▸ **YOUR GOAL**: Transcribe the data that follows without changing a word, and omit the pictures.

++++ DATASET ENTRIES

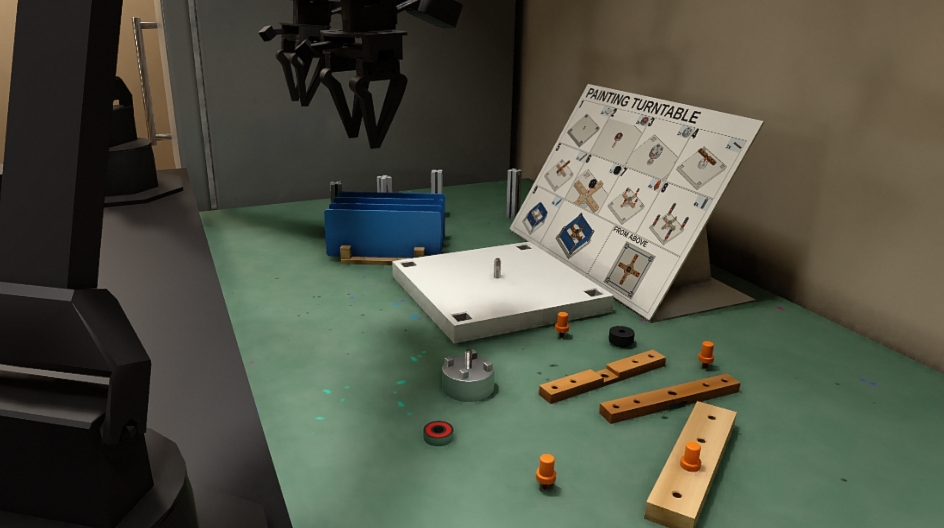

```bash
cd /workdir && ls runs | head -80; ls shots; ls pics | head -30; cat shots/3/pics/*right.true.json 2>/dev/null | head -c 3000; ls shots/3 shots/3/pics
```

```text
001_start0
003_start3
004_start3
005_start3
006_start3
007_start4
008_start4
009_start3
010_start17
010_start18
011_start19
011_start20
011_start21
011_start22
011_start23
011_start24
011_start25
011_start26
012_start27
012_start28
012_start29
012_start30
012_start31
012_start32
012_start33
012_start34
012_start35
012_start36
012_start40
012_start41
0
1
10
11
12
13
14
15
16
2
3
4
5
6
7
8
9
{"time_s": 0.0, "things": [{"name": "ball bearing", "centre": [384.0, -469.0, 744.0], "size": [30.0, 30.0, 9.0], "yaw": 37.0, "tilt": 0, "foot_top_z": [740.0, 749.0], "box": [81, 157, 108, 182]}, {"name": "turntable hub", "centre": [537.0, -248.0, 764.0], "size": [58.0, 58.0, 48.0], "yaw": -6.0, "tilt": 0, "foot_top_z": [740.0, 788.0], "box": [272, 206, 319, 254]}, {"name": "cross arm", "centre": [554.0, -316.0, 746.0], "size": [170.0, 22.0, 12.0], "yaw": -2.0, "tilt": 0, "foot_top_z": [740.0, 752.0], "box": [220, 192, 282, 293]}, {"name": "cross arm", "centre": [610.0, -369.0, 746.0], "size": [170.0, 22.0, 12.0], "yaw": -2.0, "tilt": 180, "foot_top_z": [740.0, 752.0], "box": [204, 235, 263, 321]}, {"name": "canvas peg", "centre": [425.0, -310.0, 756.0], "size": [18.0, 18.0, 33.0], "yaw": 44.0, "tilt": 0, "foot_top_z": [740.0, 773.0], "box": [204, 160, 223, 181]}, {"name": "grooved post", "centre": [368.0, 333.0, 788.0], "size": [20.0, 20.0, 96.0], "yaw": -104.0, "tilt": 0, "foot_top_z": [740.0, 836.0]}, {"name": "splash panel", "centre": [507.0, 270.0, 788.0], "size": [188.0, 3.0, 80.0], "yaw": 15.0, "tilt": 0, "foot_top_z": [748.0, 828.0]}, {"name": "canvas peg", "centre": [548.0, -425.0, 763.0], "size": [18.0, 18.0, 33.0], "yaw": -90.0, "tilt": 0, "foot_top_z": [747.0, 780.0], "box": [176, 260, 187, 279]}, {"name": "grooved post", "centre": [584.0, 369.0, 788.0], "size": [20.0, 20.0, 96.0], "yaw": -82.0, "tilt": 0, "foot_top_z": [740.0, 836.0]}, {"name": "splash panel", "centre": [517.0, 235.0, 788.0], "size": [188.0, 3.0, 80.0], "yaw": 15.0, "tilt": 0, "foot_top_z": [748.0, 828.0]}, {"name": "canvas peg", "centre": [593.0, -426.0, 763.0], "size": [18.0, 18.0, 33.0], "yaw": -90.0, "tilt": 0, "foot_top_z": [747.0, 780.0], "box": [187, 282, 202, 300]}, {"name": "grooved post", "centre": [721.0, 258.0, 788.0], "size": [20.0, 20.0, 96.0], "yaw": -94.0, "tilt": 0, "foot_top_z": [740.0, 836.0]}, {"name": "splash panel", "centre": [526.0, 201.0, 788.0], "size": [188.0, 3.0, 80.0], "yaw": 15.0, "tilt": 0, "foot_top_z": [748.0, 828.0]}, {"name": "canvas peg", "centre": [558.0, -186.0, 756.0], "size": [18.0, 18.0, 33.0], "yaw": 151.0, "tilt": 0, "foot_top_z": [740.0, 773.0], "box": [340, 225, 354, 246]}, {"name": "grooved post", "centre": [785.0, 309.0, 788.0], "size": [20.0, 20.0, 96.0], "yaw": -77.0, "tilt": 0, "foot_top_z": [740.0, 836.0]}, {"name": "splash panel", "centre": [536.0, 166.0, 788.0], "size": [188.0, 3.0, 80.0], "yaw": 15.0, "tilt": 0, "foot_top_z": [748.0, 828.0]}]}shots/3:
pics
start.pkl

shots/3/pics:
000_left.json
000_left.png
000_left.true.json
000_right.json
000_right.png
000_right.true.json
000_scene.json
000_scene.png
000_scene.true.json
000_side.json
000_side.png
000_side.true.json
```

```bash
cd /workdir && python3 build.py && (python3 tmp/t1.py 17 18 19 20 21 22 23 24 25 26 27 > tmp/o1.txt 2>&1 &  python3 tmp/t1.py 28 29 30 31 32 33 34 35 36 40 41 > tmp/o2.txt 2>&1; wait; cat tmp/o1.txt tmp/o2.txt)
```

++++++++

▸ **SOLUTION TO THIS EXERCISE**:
```bash
cd /workdir && ls runs | head -80; ls shots; ls pics | head -30; cat shots/3/pics/*right.true.json 2>/dev/null | head -c 3000; ls shots/3 shots/3/pics
```

```text
001_start0
003_start3
004_start3
005_start3
006_start3
007_start4
008_start4
009_start3
010_start17
010_start18
011_start19
011_start20
011_start21
011_start22
011_start23
011_start24
011_start25
011_start26
012_start27
012_start28
012_start29
012_start30
012_start31
012_start32
012_start33
012_start34
012_start35
012_start36
012_start40
012_start41
0
1
10
11
12
13
14
15
16
2
3
4
5
6
7
8
9
{"time_s": 0.0, "things": [{"name": "ball bearing", "centre": [384.0, -469.0, 744.0], "size": [30.0, 30.0, 9.0], "yaw": 37.0, "tilt": 0, "foot_top_z": [740.0, 749.0], "box": [81, 157, 108, 182]}, {"name": "turntable hub", "centre": [537.0, -248.0, 764.0], "size": [58.0, 58.0, 48.0], "yaw": -6.0, "tilt": 0, "foot_top_z": [740.0, 788.0], "box": [272, 206, 319, 254]}, {"name": "cross arm", "centre": [554.0, -316.0, 746.0], "size": [170.0, 22.0, 12.0], "yaw": -2.0, "tilt": 0, "foot_top_z": [740.0, 752.0], "box": [220, 192, 282, 293]}, {"name": "cross arm", "centre": [610.0, -369.0, 746.0], "size": [170.0, 22.0, 12.0], "yaw": -2.0, "tilt": 180, "foot_top_z": [740.0, 752.0], "box": [204, 235, 263, 321]}, {"name": "canvas peg", "centre": [425.0, -310.0, 756.0], "size": [18.0, 18.0, 33.0], "yaw": 44.0, "tilt": 0, "foot_top_z": [740.0, 773.0], "box": [204, 160, 223, 181]}, {"name": "grooved post", "centre": [368.0, 333.0, 788.0], "size": [20.0, 20.0, 96.0], "yaw": -104.0, "tilt": 0, "foot_top_z": [740.0, 836.0]}, {"name": "splash panel", "centre": [507.0, 270.0, 788.0], "size": [188.0, 3.0, 80.0], "yaw": 15.0, "tilt": 0, "foot_top_z": [748.0, 828.0]}, {"name": "canvas peg", "centre": [548.0, -425.0, 763.0], "size": [18.0, 18.0, 33.0], "yaw": -90.0, "tilt": 0, "foot_top_z": [747.0, 780.0], "box": [176, 260, 187, 279]}, {"name": "grooved post", "centre": [584.0, 369.0, 788.0], "size": [20.0, 20.0, 96.0], "yaw": -82.0, "tilt": 0, "foot_top_z": [740.0, 836.0]}, {"name": "splash panel", "centre": [517.0, 235.0, 788.0], "size": [188.0, 3.0, 80.0], "yaw": 15.0, "tilt": 0, "foot_top_z": [748.0, 828.0]}, {"name": "canvas peg", "centre": [593.0, -426.0, 763.0], "size": [18.0, 18.0, 33.0], "yaw": -90.0, "tilt": 0, "foot_top_z": [747.0, 780.0], "box": [187, 282, 202, 300]}, {"name": "grooved post", "centre": [721.0, 258.0, 788.0], "size": [20.0, 20.0, 96.0], "yaw": -94.0, "tilt": 0, "foot_top_z": [740.0, 836.0]}, {"name": "splash panel", "centre": [526.0, 201.0, 788.0], "size": [188.0, 3.0, 80.0], "yaw": 15.0, "tilt": 0, "foot_top_z": [748.0, 828.0]}, {"name": "canvas peg", "centre": [558.0, -186.0, 756.0], "size": [18.0, 18.0, 33.0], "yaw": 151.0, "tilt": 0, "foot_top_z": [740.0, 773.0], "box": [340, 225, 354, 246]}, {"name": "grooved post", "centre": [785.0, 309.0, 788.0], "size": [20.0, 20.0, 96.0], "yaw": -77.0, "tilt": 0, "foot_top_z": [740.0, 836.0]}, {"name": "splash panel", "centre": [536.0, 166.0, 788.0], "size": [188.0, 3.0, 80.0], "yaw": 15.0, "tilt": 0, "foot_top_z": [748.0, 828.0]}]}shots/3:
pics
start.pkl

shots/3/pics:
000_left.json
000_left.png
000_left.true.json
000_right.json
000_right.png
000_right.true.json
000_scene.json
000_scene.png
000_scene.true.json
000_side.json
000_side.png
000_side.true.json
```

```bash
cd /workdir && python3 build.py && (python3 tmp/t1.py 17 18 19 20 21 22 23 24 25 26 27 > tmp/o1.txt 2>&1 &  python3 tmp/t1.py 28 29 30 31 32 33 34 35 36 40 41 > tmp/o2.txt 2>&1; wait; cat tmp/o1.txt tmp/o2.txt)
```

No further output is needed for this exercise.